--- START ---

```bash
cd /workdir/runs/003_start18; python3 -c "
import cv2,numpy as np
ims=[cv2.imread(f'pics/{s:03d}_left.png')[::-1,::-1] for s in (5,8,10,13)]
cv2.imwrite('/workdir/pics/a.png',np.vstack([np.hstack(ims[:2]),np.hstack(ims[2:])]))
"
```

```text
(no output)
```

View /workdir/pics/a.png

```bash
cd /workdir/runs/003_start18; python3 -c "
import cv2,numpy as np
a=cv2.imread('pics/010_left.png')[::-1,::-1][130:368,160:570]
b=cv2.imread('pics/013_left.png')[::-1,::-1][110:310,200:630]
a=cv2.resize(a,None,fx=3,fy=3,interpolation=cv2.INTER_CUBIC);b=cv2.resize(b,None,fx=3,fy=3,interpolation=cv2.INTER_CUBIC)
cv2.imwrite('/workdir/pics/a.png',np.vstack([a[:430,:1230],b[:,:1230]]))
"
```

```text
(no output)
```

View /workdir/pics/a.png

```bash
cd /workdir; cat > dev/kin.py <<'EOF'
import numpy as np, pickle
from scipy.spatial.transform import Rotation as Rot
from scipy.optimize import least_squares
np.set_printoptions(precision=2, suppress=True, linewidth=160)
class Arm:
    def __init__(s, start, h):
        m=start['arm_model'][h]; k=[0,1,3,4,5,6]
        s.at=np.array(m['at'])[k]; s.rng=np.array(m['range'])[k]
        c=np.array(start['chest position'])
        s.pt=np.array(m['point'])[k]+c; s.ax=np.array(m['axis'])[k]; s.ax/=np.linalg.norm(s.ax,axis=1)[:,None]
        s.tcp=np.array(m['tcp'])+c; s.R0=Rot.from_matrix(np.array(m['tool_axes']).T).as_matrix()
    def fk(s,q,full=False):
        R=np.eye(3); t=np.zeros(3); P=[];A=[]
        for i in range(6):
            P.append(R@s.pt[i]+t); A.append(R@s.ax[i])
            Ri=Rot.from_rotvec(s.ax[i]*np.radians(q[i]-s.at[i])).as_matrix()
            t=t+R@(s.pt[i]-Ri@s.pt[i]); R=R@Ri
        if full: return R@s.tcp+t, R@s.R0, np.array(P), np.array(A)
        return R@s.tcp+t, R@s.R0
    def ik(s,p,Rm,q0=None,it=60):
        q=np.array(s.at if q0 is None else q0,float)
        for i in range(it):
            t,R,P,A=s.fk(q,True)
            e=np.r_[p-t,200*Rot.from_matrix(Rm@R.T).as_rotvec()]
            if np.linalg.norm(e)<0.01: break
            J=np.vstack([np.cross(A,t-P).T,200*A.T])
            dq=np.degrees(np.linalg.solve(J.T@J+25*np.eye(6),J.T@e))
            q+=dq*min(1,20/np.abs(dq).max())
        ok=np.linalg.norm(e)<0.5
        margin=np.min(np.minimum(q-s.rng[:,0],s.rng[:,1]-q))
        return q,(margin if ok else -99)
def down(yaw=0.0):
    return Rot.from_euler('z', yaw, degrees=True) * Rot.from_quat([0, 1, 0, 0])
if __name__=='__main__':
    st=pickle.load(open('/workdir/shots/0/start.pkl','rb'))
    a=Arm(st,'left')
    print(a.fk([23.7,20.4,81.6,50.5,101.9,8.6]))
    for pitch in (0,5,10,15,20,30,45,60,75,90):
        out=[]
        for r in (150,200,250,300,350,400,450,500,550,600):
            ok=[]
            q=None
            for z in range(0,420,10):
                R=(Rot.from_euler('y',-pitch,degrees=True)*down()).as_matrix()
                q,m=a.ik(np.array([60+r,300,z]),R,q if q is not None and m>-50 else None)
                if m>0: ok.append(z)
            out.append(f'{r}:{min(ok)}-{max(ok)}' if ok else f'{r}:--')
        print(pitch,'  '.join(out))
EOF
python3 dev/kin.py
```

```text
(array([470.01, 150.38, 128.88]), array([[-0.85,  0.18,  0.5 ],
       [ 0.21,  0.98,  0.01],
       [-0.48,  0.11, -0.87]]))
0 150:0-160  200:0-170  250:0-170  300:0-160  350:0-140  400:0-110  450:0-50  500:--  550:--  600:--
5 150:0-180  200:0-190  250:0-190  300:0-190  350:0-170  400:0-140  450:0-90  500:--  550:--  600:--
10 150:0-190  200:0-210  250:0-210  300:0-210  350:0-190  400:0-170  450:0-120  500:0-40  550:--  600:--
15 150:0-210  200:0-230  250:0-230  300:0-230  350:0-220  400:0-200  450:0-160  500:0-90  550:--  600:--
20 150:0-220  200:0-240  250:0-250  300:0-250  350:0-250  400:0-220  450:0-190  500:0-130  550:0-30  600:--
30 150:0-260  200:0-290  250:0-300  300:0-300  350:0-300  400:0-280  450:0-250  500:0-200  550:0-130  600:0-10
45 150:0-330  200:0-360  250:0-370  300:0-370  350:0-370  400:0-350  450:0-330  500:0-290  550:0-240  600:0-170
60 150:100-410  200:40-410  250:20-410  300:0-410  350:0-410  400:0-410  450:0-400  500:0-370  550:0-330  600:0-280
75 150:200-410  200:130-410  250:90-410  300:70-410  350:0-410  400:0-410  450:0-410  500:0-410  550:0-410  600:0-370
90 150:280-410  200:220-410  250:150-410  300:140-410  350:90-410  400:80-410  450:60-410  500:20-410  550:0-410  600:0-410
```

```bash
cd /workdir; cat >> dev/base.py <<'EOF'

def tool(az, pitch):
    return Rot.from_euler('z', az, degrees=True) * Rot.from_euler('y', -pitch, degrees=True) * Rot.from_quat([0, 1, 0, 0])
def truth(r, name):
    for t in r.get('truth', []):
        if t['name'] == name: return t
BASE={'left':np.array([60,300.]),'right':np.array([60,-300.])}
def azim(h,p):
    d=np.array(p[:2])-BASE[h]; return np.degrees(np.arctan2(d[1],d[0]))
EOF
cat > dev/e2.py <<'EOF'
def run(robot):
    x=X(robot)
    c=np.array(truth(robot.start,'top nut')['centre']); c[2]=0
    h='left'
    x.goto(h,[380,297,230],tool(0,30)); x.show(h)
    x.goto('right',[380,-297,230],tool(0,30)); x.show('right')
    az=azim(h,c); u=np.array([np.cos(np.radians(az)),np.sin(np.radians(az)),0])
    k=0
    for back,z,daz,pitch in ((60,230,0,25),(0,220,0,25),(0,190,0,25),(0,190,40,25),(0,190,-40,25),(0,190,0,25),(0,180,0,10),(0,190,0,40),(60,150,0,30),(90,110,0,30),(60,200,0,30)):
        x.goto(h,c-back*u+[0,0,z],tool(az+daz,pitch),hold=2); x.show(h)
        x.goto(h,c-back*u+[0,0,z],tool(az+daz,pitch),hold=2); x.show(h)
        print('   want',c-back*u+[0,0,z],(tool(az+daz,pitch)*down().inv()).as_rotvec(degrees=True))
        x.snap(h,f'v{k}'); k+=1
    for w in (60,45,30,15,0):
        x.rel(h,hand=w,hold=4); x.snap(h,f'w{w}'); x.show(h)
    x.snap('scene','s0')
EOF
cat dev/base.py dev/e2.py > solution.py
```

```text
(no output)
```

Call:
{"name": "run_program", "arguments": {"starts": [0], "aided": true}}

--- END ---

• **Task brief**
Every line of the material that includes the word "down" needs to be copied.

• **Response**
def down(yaw=0.0):
                R=(Rot.from_euler('y',-pitch,degrees=True)*down()).as_matrix()
        print('   want',c-back*u+[0,0,z],(tool(az+daz,pitch)*down().inv()).as_rotvec(degrees=True))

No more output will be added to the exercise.